Unlike for so many of
the protestors arraigned recently in Baltimore, in my son’s case, bail wasn’t
needed. After 24 hours, we left the Courthouse, all charges (riding a bike on a
sidewalk, petty drug possession, and violation of park curfew) dismissed for
“time served.” We escaped, but families like the ones I met in the Schermerhorn
Courthouse are treated every single day as less than citizens, made to realize,
in a brutal and direct way, that they have diminished control over their
future. Parents know all too well the anxiety of feeling they cannot even keep
their children safe, much less hope for a decent education and good jobs. Just
for a moment I shared their fate and had to bear the burden of this intense
feeling of helplessness, but thankfully, my son and I were able to walk
away.
Most of what white
Americans hear, see, and read is framed by the dominant media with its racist
and classist assumptions about the sanctity of property and respect for the
law, a position that disavows state violence while highlighting the violence of
protestors and “rioters.” The media framing of Toya Graham’s actions are a case
in point. How can we begin to understand the conditions of life in Black
America without hearing from those directly affected and trying to understand
their perspectives?
To ignore the daily
conditions of life for non-white and poor Americans is a national crime. My
experience with the police state in New York City has profoundly affected how I
have understood events in Baltimore in response to the murder of Freddie Gray,
and the many other black lives lost this year (and every year) to police
violence.
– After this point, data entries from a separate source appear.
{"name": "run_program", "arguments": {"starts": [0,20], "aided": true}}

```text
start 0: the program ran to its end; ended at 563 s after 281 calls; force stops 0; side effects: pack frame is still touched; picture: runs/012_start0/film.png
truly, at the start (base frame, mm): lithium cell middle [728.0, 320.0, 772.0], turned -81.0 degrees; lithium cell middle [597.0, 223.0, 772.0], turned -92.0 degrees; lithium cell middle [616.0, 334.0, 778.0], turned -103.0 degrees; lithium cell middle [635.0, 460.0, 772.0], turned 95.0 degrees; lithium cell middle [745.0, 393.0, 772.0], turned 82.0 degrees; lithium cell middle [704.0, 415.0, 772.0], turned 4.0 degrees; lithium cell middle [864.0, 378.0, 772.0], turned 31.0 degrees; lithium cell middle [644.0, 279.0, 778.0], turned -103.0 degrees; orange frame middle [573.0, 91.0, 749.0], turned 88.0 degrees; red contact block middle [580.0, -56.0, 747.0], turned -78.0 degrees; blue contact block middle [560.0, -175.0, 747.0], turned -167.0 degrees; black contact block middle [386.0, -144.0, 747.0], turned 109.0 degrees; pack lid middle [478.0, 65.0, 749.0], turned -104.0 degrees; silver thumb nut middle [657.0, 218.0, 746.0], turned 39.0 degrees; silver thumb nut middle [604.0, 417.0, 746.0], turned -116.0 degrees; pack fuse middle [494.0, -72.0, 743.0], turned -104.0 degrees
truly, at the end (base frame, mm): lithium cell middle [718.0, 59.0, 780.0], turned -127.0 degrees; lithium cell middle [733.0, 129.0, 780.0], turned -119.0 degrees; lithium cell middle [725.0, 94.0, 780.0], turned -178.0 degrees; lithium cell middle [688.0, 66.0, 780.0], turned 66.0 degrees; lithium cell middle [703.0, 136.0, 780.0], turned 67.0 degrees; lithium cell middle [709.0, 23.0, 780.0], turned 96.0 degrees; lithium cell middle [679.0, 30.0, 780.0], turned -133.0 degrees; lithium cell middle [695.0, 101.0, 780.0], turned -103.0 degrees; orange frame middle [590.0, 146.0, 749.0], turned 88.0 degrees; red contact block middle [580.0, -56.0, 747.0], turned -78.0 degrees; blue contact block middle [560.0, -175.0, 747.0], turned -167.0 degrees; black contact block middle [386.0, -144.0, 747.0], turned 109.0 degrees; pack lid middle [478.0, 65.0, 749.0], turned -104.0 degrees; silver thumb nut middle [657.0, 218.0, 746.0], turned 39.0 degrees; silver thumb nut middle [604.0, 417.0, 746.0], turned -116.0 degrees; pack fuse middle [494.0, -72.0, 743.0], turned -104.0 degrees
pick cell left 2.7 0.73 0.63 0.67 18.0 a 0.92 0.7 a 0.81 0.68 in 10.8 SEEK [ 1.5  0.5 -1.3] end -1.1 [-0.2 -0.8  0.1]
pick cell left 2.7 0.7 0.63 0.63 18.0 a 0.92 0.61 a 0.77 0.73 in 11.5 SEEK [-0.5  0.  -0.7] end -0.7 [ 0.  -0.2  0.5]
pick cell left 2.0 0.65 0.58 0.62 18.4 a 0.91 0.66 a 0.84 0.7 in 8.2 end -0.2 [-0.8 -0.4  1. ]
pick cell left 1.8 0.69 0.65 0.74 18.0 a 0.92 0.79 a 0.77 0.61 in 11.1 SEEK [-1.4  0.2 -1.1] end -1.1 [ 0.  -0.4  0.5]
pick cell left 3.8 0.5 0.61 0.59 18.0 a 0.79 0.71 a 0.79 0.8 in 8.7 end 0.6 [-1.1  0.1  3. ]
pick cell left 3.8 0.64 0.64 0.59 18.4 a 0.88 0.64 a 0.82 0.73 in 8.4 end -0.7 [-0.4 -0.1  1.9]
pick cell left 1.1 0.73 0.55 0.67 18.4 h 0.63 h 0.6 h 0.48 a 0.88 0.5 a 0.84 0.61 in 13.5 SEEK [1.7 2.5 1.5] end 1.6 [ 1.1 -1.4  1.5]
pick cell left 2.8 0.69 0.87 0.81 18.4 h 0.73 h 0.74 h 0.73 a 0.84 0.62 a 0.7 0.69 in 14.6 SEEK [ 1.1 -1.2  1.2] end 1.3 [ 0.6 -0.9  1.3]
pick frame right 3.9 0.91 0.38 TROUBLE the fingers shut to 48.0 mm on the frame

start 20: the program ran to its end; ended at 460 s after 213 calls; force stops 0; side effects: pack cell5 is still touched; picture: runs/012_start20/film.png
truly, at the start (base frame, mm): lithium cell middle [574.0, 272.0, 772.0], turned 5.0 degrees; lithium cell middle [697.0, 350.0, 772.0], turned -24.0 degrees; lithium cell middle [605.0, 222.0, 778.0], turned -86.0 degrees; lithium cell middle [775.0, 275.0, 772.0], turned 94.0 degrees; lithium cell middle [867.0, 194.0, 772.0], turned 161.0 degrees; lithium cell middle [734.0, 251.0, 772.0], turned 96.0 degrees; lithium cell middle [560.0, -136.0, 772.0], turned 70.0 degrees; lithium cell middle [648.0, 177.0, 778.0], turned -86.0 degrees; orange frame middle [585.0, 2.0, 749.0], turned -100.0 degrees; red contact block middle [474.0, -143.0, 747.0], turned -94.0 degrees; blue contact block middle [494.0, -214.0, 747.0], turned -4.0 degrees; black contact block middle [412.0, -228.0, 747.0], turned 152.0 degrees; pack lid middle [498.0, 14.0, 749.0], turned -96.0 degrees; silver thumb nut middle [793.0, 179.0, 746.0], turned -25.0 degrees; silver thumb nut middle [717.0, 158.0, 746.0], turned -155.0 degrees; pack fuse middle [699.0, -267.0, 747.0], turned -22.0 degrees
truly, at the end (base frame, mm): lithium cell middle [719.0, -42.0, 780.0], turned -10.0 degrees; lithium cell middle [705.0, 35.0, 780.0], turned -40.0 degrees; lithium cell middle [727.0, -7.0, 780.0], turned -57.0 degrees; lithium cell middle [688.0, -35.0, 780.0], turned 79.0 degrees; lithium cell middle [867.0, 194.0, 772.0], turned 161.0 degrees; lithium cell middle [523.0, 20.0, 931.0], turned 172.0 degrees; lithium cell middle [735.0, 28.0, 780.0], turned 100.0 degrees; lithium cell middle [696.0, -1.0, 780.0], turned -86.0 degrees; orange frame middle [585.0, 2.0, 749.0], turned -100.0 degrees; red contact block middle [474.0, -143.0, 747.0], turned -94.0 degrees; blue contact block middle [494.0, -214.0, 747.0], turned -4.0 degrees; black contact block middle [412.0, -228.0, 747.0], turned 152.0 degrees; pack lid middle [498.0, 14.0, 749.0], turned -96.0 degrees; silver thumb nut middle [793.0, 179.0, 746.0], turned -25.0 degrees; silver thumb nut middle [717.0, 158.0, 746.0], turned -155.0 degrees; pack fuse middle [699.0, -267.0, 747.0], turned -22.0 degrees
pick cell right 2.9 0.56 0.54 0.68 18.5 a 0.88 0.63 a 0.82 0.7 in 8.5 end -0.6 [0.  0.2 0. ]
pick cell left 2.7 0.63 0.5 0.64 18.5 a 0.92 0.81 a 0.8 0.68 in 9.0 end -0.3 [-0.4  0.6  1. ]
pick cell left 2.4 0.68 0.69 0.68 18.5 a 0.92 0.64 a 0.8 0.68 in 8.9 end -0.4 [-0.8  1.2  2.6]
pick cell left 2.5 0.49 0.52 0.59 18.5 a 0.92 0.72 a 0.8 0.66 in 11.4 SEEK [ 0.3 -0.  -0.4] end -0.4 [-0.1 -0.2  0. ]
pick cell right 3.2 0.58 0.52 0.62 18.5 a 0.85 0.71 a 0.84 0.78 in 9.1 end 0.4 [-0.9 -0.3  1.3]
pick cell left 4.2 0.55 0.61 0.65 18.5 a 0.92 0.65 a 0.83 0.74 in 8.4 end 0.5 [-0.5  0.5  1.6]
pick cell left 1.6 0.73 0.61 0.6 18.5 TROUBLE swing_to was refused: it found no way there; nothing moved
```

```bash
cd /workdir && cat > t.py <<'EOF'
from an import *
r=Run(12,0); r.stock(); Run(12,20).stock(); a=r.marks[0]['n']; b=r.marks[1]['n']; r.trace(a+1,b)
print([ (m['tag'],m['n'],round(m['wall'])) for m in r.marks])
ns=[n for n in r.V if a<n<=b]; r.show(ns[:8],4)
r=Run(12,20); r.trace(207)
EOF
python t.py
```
Because of my experience, the physical violence of incarceration and
the emotional violence inflicted on families are now a little closer for me in
my imagination. Having experienced police power more directly, even though only
for a short moment, the irruption of the anger of those who live within this
“other America” seems to me viscerally clear and compelling. These are the
responses from the depths of America’s gulag.